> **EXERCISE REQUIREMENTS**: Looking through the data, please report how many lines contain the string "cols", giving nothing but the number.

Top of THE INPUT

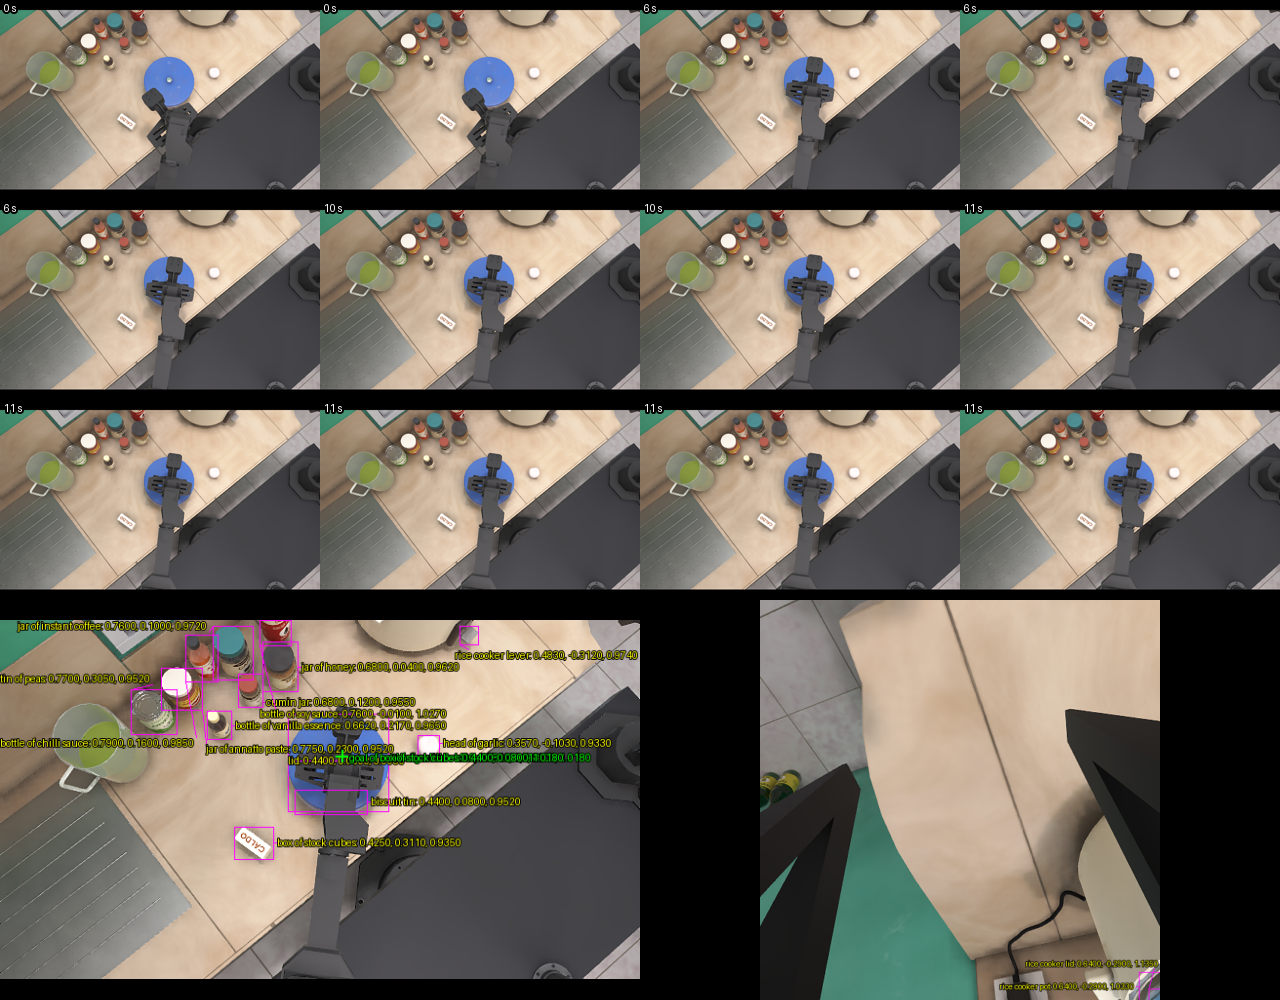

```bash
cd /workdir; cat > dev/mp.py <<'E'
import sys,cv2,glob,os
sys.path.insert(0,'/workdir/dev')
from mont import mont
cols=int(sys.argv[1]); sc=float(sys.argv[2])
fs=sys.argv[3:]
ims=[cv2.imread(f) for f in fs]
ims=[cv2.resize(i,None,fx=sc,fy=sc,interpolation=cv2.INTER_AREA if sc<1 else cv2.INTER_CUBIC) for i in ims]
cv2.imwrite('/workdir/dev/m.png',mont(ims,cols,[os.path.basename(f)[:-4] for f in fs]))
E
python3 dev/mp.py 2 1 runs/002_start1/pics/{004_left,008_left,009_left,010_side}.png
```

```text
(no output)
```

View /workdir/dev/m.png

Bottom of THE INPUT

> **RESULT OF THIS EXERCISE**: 2